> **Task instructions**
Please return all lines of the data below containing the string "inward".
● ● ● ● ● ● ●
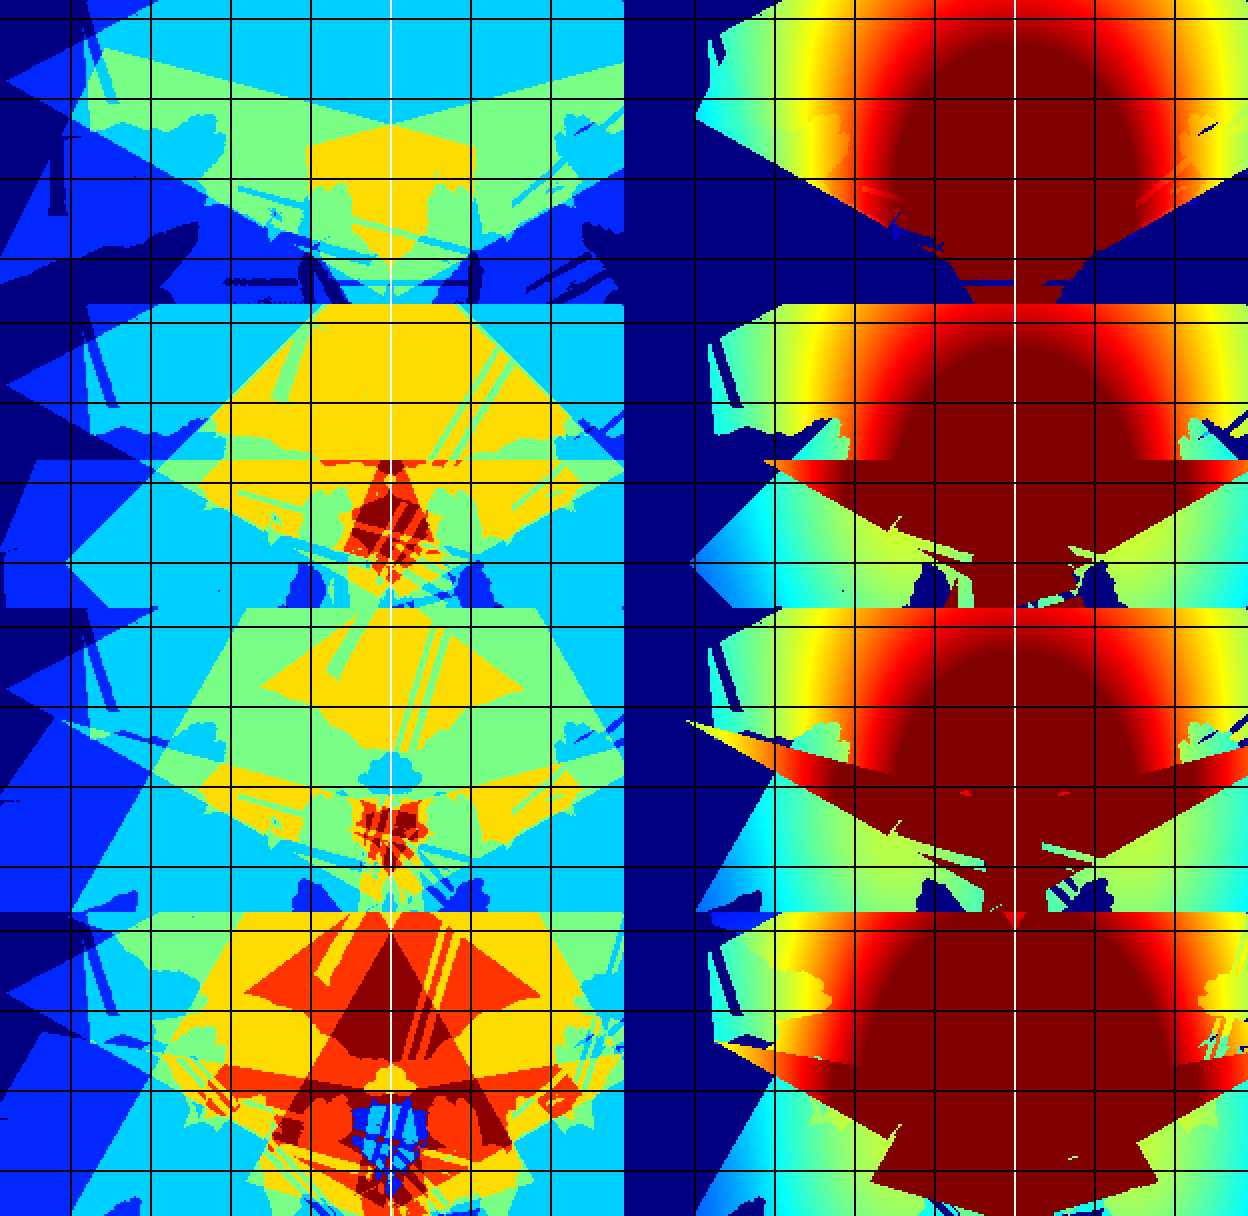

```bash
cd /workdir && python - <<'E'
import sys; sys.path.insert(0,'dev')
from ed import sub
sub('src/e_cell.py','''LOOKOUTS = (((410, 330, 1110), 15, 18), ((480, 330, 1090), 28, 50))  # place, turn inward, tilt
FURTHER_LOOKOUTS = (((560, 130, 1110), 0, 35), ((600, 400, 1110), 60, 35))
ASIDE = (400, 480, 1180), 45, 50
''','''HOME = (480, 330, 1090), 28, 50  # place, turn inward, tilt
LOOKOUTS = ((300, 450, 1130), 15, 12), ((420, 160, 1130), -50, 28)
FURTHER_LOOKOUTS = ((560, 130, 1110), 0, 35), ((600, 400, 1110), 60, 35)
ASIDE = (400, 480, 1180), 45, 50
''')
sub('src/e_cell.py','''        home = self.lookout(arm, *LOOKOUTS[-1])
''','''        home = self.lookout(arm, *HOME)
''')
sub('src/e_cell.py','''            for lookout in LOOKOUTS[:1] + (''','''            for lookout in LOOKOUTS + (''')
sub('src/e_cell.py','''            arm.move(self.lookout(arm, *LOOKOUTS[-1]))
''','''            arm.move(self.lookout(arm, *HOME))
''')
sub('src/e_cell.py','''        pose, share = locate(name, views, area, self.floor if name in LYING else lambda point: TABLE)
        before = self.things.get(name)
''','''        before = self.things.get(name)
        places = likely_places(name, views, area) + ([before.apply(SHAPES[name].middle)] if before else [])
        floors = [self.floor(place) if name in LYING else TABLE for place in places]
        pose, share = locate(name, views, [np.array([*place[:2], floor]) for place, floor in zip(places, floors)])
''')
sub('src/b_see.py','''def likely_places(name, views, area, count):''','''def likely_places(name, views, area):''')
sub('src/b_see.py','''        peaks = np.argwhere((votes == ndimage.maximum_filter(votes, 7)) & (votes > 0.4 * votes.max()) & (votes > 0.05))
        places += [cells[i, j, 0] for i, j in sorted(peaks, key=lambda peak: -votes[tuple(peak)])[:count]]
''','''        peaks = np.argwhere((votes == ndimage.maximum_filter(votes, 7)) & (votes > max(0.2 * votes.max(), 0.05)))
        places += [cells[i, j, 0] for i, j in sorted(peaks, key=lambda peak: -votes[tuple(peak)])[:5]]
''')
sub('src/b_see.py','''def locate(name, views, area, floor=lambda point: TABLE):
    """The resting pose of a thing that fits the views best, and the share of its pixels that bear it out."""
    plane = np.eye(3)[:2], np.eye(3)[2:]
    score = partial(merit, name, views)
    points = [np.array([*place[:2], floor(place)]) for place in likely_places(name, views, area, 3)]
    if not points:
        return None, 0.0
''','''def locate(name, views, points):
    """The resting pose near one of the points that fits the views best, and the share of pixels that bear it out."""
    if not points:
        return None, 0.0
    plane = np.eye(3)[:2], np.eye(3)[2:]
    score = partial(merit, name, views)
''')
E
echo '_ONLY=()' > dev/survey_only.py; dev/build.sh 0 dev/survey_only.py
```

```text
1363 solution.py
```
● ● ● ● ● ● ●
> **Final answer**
sub('src/e_cell.py','''LOOKOUTS = (((410, 330, 1110), 15, 18), ((480, 330, 1090), 28, 50))  # place, turn inward, tilt
''','''HOME = (480, 330, 1090), 28, 50  # place, turn inward, tilt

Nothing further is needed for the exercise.